Hace tiempo que no publico nada nuevo en el blog, y es que
mi vida se ha convertido en una especie de torbellino en la que apenas
encuentro tiempo para hacer todo lo que me gustaría hacer. He vuelto a
trabajar, tengo dos libros por acabar de escribir y publicar, otro esperando en
algún rincón de mi mente, y múltiples proyectos que sacar adelante. Digamos que
mi energía se halla un tanto dispersa, y por tanto me es difícil concretar mis
ideas y plasmarlas en una breve entrada. Pero aún así, lo intentaré.

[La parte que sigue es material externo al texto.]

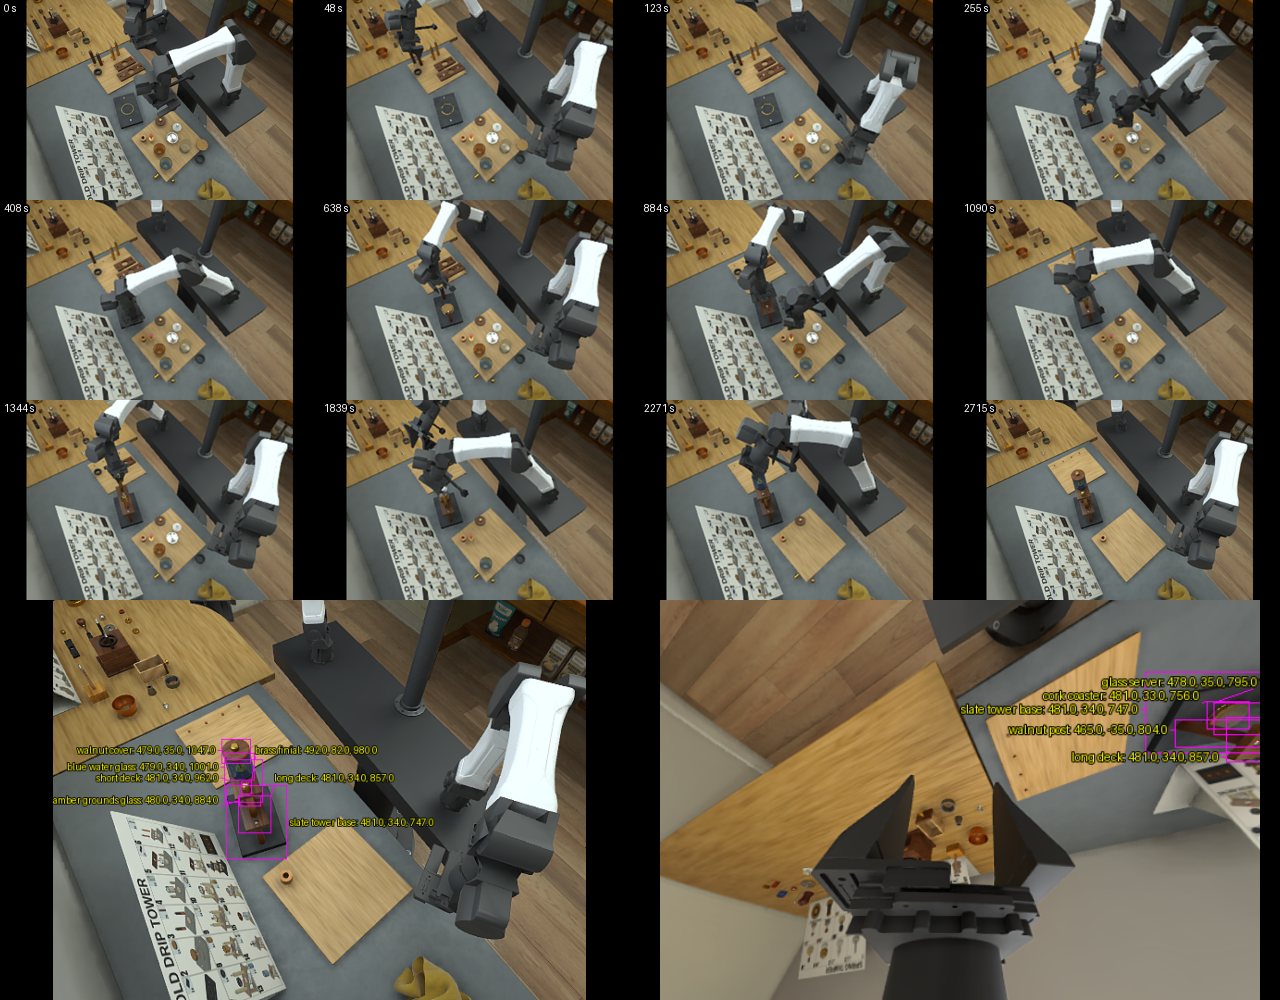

El otro día conocí a una persona que me va a ayudar en uno
de esos otros ámbitos de mi vida, y me dijo que se dedicaba a “empoderar” a las
personas. Me gustó esa palabra. Por supuesto, se refiere a un “empoderamiento”
en el buen sentido, no en la forma de empoderamiento que tienen muchos
políticos. Se refería a dar a las personas las herramientas, los conocimientos
y la confianza necesaria para trabajar utilizando determinadas técnicas de
curación.
Me he dado cuenta de que antes de ella, ya había tenido en
mí un efecto parecido el recordar vidas pasadas. Hace tiempo que escribí un
artículo sobre los beneficios de recordar vidas pasadas, y siento que hoy
podría alargarlo mucho más. Ya era capaz de notar esos cambios internos y
profundos en mí, esa transformación que supone hacerte consciente de quién
eres, y conocer todas las pruebas por las que has pasado. Pero hasta este
momento, cuando he tenido que enfrentarme de nuevo a la vida real, no sabía de
verdad cómo de poderosa es esa transformación. Ahora no solo es que vea las
cosas de manera distinta, sino que los problemas parecen empequeñecer. Soy
capaz de controlar mucho mejor mis emociones, de reaccionar mucho mejor a las
adversidades. Incluso soy capaz de comprender mucho mejor a la gente que me
rodea y transmitirles cierto sentimiento de paz y tranquilidad, porque aunque
ellos no lo sepan, yo sí lo sé: no hay nada en el mundo lo suficientemente
grave como para no poder luchar y superarlo. Cuando has vivido varias guerras y
has sido testigo en propia piel de lo crueles que pueden llegar a ser
determinados seres humanos, las pequeñas preocupaciones del día a día, esas por
las que a veces perdemos el sueño, son solo nimiedades que te hacen sonreír. No
sé muy bien cómo explicarlo, pero es como si de dentro de ti surgiera un brillo
que lo ilumina todo y que puede contagiar a los demás.
Esta mañana me decía a mí misma: “Tal vez es solo el poder
de la fe”. ¿Me siento así simplemente porque mis experiencias me han llevado a creer firmemente en la reencarnación y
la supervivencia después de la muerte? La respuesta es instantánea: NO. “La fe
mueve montañas”, dicen. No es que pueda negarlo, porque el poder de la mente
humana no tiene límites. Sin embargo, sé que lo mío es mucho más que fe. Recuerdo
varias vidas en las que la fe fue importante, en las que puse mis esperanzas y
mis deseos en algo externo a mí. En esas vidas vi cómo otros se entregaban a
esa fe, pero eso jamás les condujo a una vida mejor, sino a la resignación más
absoluta, permitiendo que otros siguieran cometiendo sus crímenes impunemente.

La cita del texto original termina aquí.